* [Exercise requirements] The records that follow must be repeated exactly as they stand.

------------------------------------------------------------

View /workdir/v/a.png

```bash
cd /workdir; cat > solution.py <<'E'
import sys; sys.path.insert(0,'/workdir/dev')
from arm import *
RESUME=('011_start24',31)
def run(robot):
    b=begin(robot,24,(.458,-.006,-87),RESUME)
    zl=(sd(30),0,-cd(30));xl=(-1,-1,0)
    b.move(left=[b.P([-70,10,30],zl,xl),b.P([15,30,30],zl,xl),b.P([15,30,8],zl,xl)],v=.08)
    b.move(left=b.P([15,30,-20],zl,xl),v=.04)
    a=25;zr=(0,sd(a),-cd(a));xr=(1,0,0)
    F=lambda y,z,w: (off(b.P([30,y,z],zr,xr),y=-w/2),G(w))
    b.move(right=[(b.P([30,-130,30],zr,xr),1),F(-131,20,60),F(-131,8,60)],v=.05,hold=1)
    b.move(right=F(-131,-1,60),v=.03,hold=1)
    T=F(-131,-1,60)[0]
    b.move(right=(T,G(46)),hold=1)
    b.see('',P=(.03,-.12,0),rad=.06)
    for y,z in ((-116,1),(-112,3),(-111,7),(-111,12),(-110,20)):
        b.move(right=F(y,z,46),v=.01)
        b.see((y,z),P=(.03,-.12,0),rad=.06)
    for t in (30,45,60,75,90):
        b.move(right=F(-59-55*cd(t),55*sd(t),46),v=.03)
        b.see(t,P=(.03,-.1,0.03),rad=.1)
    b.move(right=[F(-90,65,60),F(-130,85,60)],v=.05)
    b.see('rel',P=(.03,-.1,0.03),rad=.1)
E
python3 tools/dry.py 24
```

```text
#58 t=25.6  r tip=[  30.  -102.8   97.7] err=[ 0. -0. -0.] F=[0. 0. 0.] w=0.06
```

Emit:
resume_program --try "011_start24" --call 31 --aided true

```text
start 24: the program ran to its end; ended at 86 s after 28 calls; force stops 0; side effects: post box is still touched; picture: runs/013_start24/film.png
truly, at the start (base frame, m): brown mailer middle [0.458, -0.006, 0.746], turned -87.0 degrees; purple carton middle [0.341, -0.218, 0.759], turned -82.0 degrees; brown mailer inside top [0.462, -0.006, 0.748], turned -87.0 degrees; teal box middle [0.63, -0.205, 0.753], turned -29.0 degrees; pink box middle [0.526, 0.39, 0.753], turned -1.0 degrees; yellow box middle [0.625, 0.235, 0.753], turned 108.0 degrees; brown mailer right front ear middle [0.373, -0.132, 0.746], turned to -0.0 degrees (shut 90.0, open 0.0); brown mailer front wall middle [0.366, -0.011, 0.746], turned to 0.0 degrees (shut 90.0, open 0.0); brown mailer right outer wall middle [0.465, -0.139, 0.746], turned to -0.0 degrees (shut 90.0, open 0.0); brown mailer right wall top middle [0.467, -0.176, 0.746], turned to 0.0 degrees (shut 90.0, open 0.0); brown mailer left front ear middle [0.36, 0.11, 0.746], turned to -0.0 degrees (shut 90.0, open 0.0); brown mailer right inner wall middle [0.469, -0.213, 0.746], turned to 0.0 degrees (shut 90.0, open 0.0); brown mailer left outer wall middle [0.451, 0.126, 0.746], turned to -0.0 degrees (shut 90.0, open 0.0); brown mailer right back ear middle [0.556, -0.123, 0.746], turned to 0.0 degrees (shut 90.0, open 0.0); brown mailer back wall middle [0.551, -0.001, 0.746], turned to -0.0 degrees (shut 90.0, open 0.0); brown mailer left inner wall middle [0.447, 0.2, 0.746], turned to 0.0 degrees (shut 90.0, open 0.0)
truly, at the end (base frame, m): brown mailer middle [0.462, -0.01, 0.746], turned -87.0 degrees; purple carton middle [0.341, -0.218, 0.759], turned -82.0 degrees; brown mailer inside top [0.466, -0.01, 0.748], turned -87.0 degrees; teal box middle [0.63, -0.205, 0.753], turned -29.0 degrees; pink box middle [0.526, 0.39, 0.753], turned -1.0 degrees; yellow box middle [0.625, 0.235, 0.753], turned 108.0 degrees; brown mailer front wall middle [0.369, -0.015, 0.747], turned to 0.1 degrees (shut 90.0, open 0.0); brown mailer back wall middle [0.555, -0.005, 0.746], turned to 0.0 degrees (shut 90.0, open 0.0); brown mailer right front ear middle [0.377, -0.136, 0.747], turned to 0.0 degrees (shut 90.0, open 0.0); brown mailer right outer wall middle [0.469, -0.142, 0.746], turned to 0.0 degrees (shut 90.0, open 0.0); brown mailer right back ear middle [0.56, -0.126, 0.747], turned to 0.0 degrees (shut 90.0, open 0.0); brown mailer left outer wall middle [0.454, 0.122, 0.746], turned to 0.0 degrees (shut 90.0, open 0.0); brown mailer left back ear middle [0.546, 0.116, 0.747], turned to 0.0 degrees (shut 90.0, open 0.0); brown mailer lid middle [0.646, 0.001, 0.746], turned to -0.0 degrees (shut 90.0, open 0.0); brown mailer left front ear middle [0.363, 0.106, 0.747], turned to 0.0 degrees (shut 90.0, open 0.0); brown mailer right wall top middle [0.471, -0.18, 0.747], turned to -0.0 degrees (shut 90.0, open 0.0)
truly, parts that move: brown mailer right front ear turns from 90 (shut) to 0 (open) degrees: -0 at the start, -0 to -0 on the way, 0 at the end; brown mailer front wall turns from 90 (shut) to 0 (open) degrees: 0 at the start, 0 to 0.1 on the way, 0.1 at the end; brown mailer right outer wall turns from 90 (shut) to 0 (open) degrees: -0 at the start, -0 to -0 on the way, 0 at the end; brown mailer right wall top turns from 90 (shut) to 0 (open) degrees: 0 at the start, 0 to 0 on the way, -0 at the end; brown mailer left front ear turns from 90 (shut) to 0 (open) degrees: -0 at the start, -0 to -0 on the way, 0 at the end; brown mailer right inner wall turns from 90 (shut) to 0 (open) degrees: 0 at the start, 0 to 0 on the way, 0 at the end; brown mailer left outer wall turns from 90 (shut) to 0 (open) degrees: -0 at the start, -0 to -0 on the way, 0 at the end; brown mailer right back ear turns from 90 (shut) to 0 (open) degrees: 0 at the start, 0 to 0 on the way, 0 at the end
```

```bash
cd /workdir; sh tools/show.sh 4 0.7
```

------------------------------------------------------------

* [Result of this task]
View /workdir/v/a.png

```bash
cd /workdir; cat > solution.py <<'E'
import sys; sys.path.insert(0,'/workdir/dev')
from arm import *
RESUME=('011_start24',31)
def run(robot):
    b=begin(robot,24,(.458,-.006,-87),RESUME)
    zl=(sd(30),0,-cd(30));xl=(-1,-1,0)
    b.move(left=[b.P([-70,10,30],zl,xl),b.P([15,30,30],zl,xl),b.P([15,30,8],zl,xl)],v=.08)
    b.move(left=b.P([15,30,-20],zl,xl),v=.04)
    a=25;zr=(0,sd(a),-cd(a));xr=(1,0,0)
    F=lambda y,z,w: (off(b.P([30,y,z],zr,xr),y=-w/2),G(w))
    b.move(right=[(b.P([30,-130,30],zr,xr),1),F(-131,20,60),F(-131,8,60)],v=.05,hold=1)
    b.move(right=F(-131,-1,60),v=.03,hold=1)
    T=F(-131,-1,60)[0]
    b.move(right=(T,G(46)),hold=1)
    b.see('',P=(.03,-.12,0),rad=.06)
    for y,z in ((-116,1),(-112,3),(-111,7),(-111,12),(-110,20)):
        b.move(right=F(y,z,46),v=.01)
        b.see((y,z),P=(.03,-.12,0),rad=.06)
    for t in (30,45,60,75,90):
        b.move(right=F(-59-55*cd(t),55*sd(t),46),v=.03)
        b.see(t,P=(.03,-.1,0.03),rad=.1)
    b.move(right=[F(-90,65,60),F(-130,85,60)],v=.05)
    b.see('rel',P=(.03,-.1,0.03),rad=.1)
E
python3 tools/dry.py 24
```

```text
#58 t=25.6  r tip=[  30.  -102.8   97.7] err=[ 0. -0. -0.] F=[0. 0. 0.] w=0.06
```

Emit:
resume_program --try "011_start24" --call 31 --aided true

```text
start 24: the program ran to its end; ended at 86 s after 28 calls; force stops 0; side effects: post box is still touched; picture: runs/013_start24/film.png
truly, at the start (base frame, m): brown mailer middle [0.458, -0.006, 0.746], turned -87.0 degrees; purple carton middle [0.341, -0.218, 0.759], turned -82.0 degrees; brown mailer inside top [0.462, -0.006, 0.748], turned -87.0 degrees; teal box middle [0.63, -0.205, 0.753], turned -29.0 degrees; pink box middle [0.526, 0.39, 0.753], turned -1.0 degrees; yellow box middle [0.625, 0.235, 0.753], turned 108.0 degrees; brown mailer right front ear middle [0.373, -0.132, 0.746], turned to -0.0 degrees (shut 90.0, open 0.0); brown mailer front wall middle [0.366, -0.011, 0.746], turned to 0.0 degrees (shut 90.0, open 0.0); brown mailer right outer wall middle [0.465, -0.139, 0.746], turned to -0.0 degrees (shut 90.0, open 0.0); brown mailer right wall top middle [0.467, -0.176, 0.746], turned to 0.0 degrees (shut 90.0, open 0.0); brown mailer left front ear middle [0.36, 0.11, 0.746], turned to -0.0 degrees (shut 90.0, open 0.0); brown mailer right inner wall middle [0.469, -0.213, 0.746], turned to 0.0 degrees (shut 90.0, open 0.0); brown mailer left outer wall middle [0.451, 0.126, 0.746], turned to -0.0 degrees (shut 90.0, open 0.0); brown mailer right back ear middle [0.556, -0.123, 0.746], turned to 0.0 degrees (shut 90.0, open 0.0); brown mailer back wall middle [0.551, -0.001, 0.746], turned to -0.0 degrees (shut 90.0, open 0.0); brown mailer left inner wall middle [0.447, 0.2, 0.746], turned to 0.0 degrees (shut 90.0, open 0.0)
truly, at the end (base frame, m): brown mailer middle [0.462, -0.01, 0.746], turned -87.0 degrees; purple carton middle [0.341, -0.218, 0.759], turned -82.0 degrees; brown mailer inside top [0.466, -0.01, 0.748], turned -87.0 degrees; teal box middle [0.63, -0.205, 0.753], turned -29.0 degrees; pink box middle [0.526, 0.39, 0.753], turned -1.0 degrees; yellow box middle [0.625, 0.235, 0.753], turned 108.0 degrees; brown mailer front wall middle [0.369, -0.015, 0.747], turned to 0.1 degrees (shut 90.0, open 0.0); brown mailer back wall middle [0.555, -0.005, 0.746], turned to 0.0 degrees (shut 90.0, open 0.0); brown mailer right front ear middle [0.377, -0.136, 0.747], turned to 0.0 degrees (shut 90.0, open 0.0); brown mailer right outer wall middle [0.469, -0.142, 0.746], turned to 0.0 degrees (shut 90.0, open 0.0); brown mailer right back ear middle [0.56, -0.126, 0.747], turned to 0.0 degrees (shut 90.0, open 0.0); brown mailer left outer wall middle [0.454, 0.122, 0.746], turned to 0.0 degrees (shut 90.0, open 0.0); brown mailer left back ear middle [0.546, 0.116, 0.747], turned to 0.0 degrees (shut 90.0, open 0.0); brown mailer lid middle [0.646, 0.001, 0.746], turned to -0.0 degrees (shut 90.0, open 0.0); brown mailer left front ear middle [0.363, 0.106, 0.747], turned to 0.0 degrees (shut 90.0, open 0.0); brown mailer right wall top middle [0.471, -0.18, 0.747], turned to -0.0 degrees (shut 90.0, open 0.0)
truly, parts that move: brown mailer right front ear turns from 90 (shut) to 0 (open) degrees: -0 at the start, -0 to -0 on the way, 0 at the end; brown mailer front wall turns from 90 (shut) to 0 (open) degrees: 0 at the start, 0 to 0.1 on the way, 0.1 at the end; brown mailer right outer wall turns from 90 (shut) to 0 (open) degrees: -0 at the start, -0 to -0 on the way, 0 at the end; brown mailer right wall top turns from 90 (shut) to 0 (open) degrees: 0 at the start, 0 to 0 on the way, -0 at the end; brown mailer left front ear turns from 90 (shut) to 0 (open) degrees: -0 at the start, -0 to -0 on the way, 0 at the end; brown mailer right inner wall turns from 90 (shut) to 0 (open) degrees: 0 at the start, 0 to 0 on the way, 0 at the end; brown mailer left outer wall turns from 90 (shut) to 0 (open) degrees: -0 at the start, -0 to -0 on the way, 0 at the end; brown mailer right back ear turns from 90 (shut) to 0 (open) degrees: 0 at the start, 0 to 0 on the way, 0 at the end
```

```bash
cd /workdir; sh tools/show.sh 4 0.7
```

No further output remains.